Vi sono così tante cose che diamo per scontate nella nostra vita. Ed è questo dare per scontato che permette a chi sta in alto di comandare ed esercitare il suo potere. E non solo all’interno di una famiglia, ma pure in una società o Nazione. Non t’assegnano un nome, ti raccontano fandonie, ti insegnano le cose a modo loro. Questo è quello che fanno i regimi dittatoriali. Che in generale fa l’uomo, nel quale la natura prevaricatrice è innata. Chi ce lo dice che il mondo nel quale siamo abituati a vivere sia effettivamente vero? Chi ce lo dice che non sia tutto un sogno? Chi ci dice che non siamo dentro un grande Truman Show?
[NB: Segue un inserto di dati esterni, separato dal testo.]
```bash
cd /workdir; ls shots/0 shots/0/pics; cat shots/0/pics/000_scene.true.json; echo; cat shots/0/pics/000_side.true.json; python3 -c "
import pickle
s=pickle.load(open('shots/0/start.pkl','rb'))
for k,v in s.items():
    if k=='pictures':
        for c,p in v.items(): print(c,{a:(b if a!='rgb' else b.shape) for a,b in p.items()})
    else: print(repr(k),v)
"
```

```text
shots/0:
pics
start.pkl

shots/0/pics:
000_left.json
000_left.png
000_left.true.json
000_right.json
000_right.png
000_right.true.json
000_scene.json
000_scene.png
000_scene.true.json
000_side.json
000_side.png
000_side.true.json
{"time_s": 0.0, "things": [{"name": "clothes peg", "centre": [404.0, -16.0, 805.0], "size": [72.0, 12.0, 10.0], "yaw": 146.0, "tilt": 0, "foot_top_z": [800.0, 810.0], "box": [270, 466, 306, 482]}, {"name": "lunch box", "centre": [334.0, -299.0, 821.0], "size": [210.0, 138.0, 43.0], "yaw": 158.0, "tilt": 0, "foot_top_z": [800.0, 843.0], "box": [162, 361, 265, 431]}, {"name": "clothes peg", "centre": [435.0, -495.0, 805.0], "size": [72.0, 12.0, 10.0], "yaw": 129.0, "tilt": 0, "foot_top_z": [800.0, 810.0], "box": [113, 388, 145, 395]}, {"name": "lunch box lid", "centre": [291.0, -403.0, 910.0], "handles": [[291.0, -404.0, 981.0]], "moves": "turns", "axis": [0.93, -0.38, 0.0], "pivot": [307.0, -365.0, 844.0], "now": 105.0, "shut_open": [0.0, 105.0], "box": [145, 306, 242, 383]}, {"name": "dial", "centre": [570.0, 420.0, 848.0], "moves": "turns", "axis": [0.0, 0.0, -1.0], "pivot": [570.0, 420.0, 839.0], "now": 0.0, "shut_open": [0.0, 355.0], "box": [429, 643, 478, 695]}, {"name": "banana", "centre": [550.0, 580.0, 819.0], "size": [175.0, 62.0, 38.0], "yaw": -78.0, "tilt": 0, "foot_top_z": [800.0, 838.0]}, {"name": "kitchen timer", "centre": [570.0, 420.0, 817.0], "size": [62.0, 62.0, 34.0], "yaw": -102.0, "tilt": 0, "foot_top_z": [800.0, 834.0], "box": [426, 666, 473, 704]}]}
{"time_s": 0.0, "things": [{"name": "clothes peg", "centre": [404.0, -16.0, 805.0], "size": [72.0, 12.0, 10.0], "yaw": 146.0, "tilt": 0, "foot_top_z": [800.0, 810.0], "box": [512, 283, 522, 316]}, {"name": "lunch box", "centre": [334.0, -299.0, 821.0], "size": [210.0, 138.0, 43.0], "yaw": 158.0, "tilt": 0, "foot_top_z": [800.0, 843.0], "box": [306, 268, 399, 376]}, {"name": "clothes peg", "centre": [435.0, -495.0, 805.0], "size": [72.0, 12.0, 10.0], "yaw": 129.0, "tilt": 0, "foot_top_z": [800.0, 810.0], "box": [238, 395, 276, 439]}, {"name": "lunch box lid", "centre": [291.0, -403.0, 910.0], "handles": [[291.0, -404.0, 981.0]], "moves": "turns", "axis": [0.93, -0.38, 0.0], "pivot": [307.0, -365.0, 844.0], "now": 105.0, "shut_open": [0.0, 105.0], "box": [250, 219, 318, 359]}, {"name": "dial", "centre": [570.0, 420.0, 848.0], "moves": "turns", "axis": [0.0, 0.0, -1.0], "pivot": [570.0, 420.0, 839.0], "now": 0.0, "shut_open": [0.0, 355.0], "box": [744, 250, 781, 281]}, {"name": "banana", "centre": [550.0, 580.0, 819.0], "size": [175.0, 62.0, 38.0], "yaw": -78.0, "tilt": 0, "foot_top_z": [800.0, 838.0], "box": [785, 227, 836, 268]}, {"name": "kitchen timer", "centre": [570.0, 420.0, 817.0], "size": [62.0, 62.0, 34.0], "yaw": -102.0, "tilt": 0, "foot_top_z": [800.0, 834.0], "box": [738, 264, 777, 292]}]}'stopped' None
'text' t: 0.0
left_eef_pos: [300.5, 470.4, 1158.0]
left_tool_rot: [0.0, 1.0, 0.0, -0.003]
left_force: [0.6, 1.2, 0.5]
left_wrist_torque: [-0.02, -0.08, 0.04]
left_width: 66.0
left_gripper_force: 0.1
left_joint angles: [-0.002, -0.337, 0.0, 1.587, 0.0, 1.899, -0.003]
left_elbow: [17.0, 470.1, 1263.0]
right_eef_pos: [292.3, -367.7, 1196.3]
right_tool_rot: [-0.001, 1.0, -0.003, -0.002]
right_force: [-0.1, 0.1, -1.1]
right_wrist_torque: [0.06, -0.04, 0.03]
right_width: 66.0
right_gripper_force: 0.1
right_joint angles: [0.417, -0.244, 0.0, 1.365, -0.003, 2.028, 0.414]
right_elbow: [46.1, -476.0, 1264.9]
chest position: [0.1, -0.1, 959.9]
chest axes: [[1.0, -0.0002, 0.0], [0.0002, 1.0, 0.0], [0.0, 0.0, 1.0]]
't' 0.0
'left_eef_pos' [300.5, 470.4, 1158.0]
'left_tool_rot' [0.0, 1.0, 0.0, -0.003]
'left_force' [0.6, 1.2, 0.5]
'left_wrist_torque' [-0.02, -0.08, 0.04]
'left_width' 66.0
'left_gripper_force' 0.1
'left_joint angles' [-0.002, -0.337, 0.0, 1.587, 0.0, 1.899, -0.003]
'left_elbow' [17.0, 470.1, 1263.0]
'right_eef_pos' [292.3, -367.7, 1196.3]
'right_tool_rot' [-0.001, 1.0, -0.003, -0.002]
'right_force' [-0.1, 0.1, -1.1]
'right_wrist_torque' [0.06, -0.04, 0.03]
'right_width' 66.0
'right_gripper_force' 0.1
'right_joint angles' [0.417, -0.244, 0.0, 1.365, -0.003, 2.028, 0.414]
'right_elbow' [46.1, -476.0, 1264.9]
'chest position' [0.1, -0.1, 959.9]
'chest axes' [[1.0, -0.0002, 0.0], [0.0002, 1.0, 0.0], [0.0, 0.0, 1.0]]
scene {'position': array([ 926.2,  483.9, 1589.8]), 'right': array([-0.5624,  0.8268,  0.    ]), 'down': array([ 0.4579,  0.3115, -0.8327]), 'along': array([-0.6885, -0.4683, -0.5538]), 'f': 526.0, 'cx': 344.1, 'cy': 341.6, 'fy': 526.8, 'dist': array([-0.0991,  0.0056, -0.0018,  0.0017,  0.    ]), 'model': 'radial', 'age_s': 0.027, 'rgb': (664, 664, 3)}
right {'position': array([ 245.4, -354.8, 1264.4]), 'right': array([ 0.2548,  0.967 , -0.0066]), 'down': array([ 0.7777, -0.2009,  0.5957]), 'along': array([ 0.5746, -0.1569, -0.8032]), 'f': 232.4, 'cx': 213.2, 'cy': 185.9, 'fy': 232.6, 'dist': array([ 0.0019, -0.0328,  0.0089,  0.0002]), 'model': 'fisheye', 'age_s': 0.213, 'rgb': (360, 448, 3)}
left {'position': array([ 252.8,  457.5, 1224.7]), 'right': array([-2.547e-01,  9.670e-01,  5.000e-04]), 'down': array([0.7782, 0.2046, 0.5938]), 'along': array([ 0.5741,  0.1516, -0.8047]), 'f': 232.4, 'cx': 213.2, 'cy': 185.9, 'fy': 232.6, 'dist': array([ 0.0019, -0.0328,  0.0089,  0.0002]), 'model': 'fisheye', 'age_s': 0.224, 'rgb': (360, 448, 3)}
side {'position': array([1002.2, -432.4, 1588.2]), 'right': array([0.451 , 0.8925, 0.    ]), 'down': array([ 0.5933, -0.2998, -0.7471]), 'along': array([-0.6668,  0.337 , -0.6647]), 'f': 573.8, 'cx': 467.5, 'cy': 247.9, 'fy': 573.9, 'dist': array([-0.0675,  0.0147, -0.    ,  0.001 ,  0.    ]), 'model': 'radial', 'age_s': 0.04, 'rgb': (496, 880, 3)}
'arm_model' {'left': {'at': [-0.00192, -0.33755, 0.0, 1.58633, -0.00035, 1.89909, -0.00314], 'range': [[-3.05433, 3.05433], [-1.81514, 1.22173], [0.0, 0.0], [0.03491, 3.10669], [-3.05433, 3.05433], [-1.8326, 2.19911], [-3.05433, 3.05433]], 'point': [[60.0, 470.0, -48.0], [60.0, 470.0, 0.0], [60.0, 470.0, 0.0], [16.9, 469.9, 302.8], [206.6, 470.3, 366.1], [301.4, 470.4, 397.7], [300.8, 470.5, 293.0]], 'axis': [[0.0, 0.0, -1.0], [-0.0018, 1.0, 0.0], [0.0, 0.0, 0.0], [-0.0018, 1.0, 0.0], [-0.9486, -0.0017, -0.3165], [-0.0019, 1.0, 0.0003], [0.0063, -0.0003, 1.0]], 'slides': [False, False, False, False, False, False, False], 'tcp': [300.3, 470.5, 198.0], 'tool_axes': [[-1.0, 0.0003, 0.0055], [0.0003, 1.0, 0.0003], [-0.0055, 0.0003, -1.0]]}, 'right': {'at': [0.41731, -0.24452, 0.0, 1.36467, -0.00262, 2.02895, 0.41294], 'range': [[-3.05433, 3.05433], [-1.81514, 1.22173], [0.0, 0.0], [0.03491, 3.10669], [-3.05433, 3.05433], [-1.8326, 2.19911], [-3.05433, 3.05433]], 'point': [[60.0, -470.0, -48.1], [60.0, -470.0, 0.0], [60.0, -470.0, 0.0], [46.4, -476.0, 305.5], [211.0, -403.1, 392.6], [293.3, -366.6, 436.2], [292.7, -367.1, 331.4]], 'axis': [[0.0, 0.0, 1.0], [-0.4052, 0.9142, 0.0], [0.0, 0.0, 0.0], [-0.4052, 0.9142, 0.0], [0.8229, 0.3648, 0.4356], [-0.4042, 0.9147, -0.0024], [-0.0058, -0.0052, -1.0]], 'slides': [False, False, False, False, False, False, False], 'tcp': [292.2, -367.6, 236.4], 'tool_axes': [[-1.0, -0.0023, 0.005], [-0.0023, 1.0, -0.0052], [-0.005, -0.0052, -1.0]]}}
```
Chi ce lo dice? 

Ma cosa si può fare se l’essere umano manipola la Verità a suo piacimento per essere quello che decide sugli altri? Vi è sempre un problema, a questo proposito. E si chiama “STATUS QUO”. Non esiste cosa più sfiancante, logorante e difficile che mantenere lo Status Quo. Il nostro mondo e la nostra vita si basa e si fonda sul Cambiamento, siamo una realtà in movimento, che si muove costantemente. Tu puoi controllare le cose quanto vuoi, ma il Cambiamento trova sempre un modo. E spesso arriva quando meno te lo aspetti. Ed è quello che accadrà a questa Famiglia. Nemmeno il Padre che tutto controlla poteva prevederlo. E quando l’inaspettato giunge allora, non dico tutti, ma almeno qualcuno che vuole vedere la Luce, come ci racconta il caro Platone nel mito della Caverna, c’è. E quel qualcuno vorrà uscire, a costo di togliersi a forza il canino di bocca.

È buffo come Lanthimos faccia giungere questo cambiamento dal Cinema. Sì, sono dei film in videocassetta, dei grandi classici, che cambiano lo Status Quo. È nella Settima Arte che il Sommo Maestro trova, se non le risposte a tutte queste domande che ci affliggono, il modo di essere liberi. Al Potere dell’Oppressore contrappone la Libertà del Cinema. Io non ho idea di come sia stata l’infanzia di Yorgos, né so che famiglia abbia avuto. Ma so quanto ami fare film, come il fare film lo renda libero. Vedere un film ci rende liberi, in quel momento non sei da nessun’altra parte, non sei soggiogato al Potere ma opprimi l’oppressore. È il Cinema, l’Arte, le Storie, la Letteratura, il Teatro quello che alla fine ci salva la vita. Che sicuramente ha salvato la mia.